We thank the referee for taking the time to review our work. We appreciate the comments and suggestion of the referees that have contributed to clarify some aspects of the report and improve the overall quality of the revised manuscript. In the following a point-by-point response to the comments of the reviewers is given.

1. First of all, the aim of the work should be rewritten.
   
   On page 2 L 85-86, we have revised the aim of the manuscript to better convey the scope and novelty of the work.
   
   2. How Eu affect the quantum yield of the CDs? Any reason for this?
   
   In page 8, lines 326-330, we discuss that the luminescence quantum yield of Eu-Cdots (ΦEu-Cdots = 0.013)  is slightly lower than that of undoped Cdots due to energy transfer from the Cdots to the weakly emissive Eu³⁺.
   
   3. Why only Hg is sensed? What is the mechanism behind this? Is it chelation based or some other effects? Those should be cleared.
   
   The Eu-Cdots have a much stronger response towards Hg²⁺, but they can sense the presence of both Hg²⁺ and Ag⁺ in different ways. In both cases the emission of the Cdots is quenched, while the emission of Eu³⁺ is quenched in the presence of Hg²⁺ and remains unchanged in the presence of Ag⁺. The mechanism of sensing is discussed in page 11, section 3.4 Mechanistic insight.  Interaction of the dots with the metals involves mainly the formation of non-emissive complexes. The exact mechanism of quenching (spin-orbit coupling and/or charge/electron transfer) cannot be elucidated without further information from transient absorption experiments that is currently beyond our reach. Additionally, the quenching by Ag⁺ silver has also a contribution from dynamic quenching. The stronger quenching due to Hg²⁺ quenching is correlated with the possibility of Hg²⁺ to replace Eu³⁺ not only at the surface of the dots but also in the interlayer spacing, which must require a fine balance between charge, size of the ions and also the preferred coordination geometry.
   
   4. Some articles based on carbon dots could improve its literature review like, https://doi.org/10.1021/acsanm.0c02305; DOI: 1039/D1NA00447F; https://doi.org/10.1016/j.snb.2017.06.068.
   
   Application in sensing of Cdots is indeed a hot topic of research where interesting reviews have been published recently.

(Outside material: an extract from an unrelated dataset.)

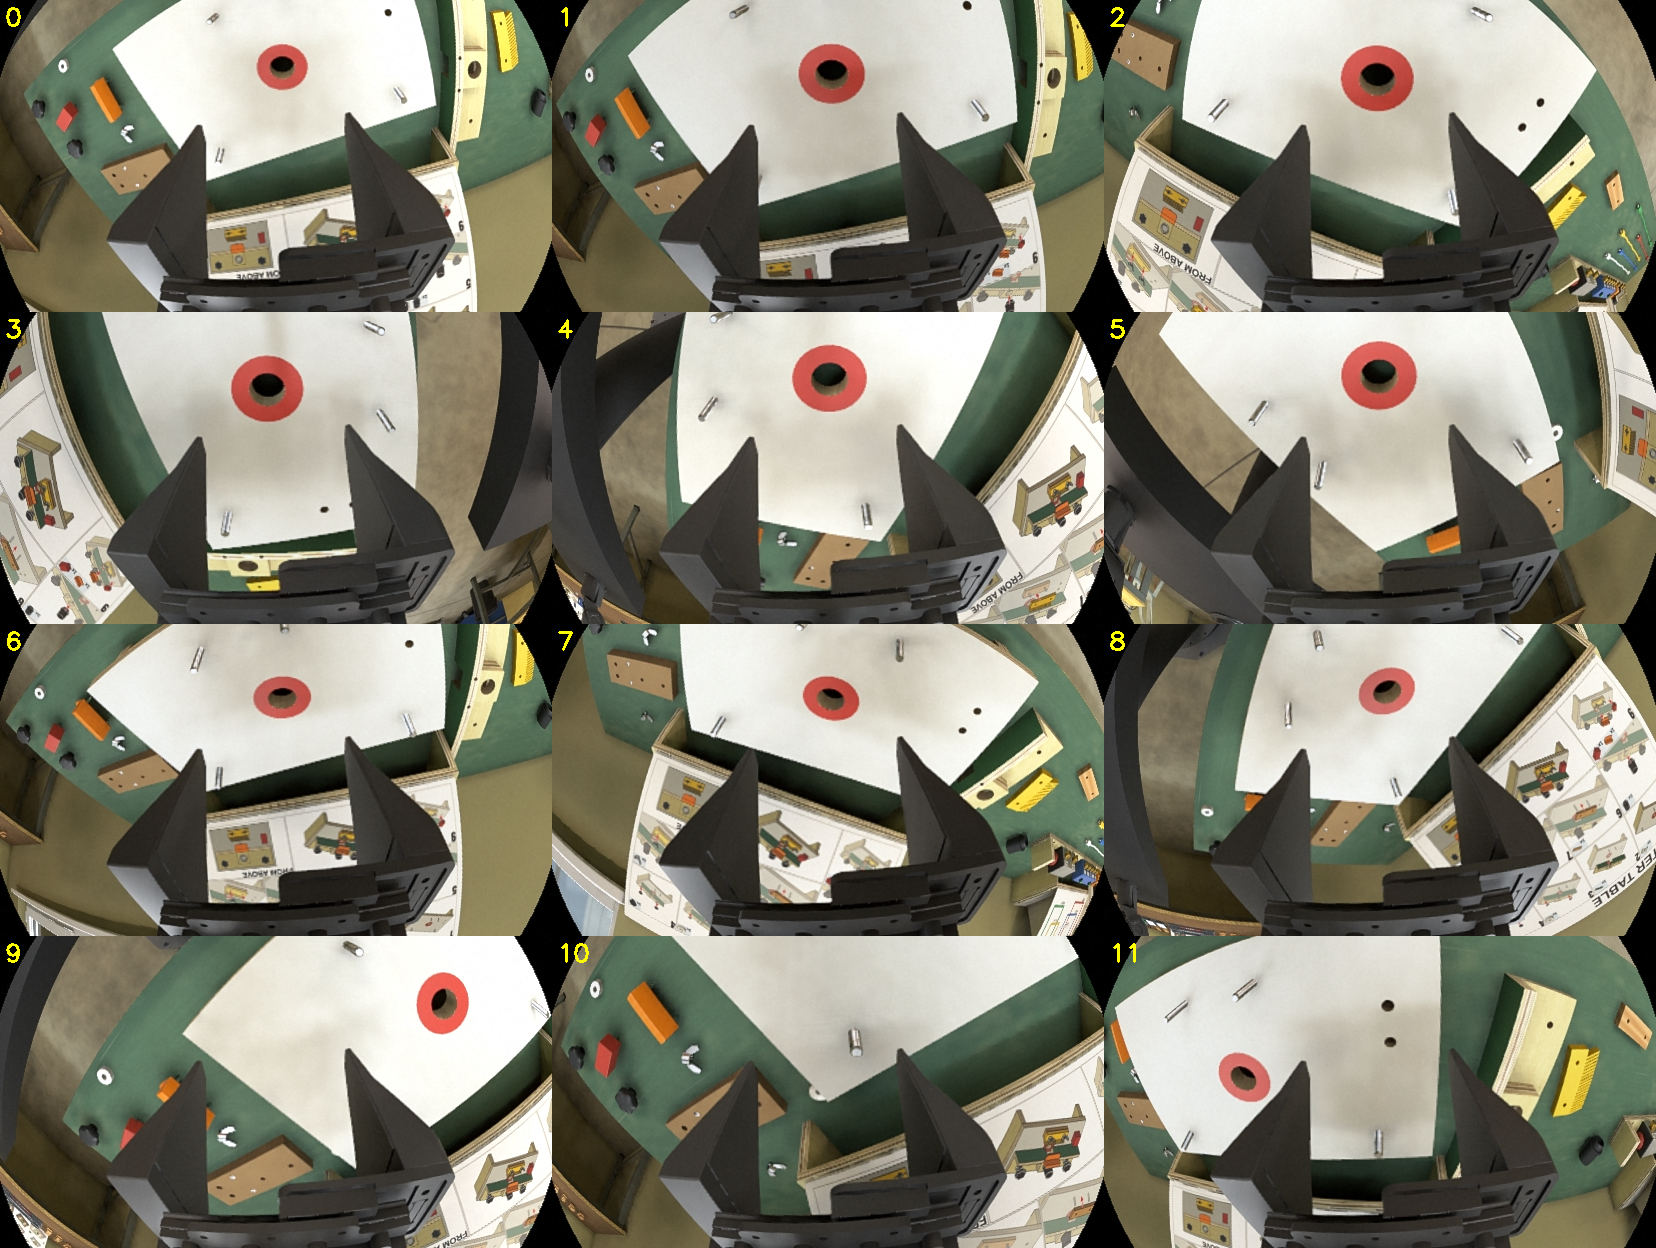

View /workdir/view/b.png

We have revised the cited references by adding the suggested references.
   
   5. Author wrote ‘…while for larger numbers of layers the stacking breaks down into multiaxial stacked structures.’ What does it signify?
   
   “multiaxial stacked structures” means that we start to see multiple stacks with different orientations. The meaning of this expression has been clarified on page 9, line 368
   
   6. Could the author infer about the surface charge of the CDs prepared for both doped and undoped?
   
   Due to the high number of oxygenated species at the surface of the Cdots and Eu-Cdots, with a strong contribution from carboxylates in both, and carbonates  in Eu-Cdots a negative surface charge can be inferred in both cases. The relatively low amount of Eu³⁺(~6 wt%) does not reduce significantly the Cdots surface charge as proven by the stability of the Eu-Cdots dispersion. We have included a comment on the surface charge in page 6, Lines 241-244.

Round 2

Reviewer 1 Report

It can be accepted.

Reviewer 3 Report

The comments are taken care by the authors. Hence, it can be published in its present form.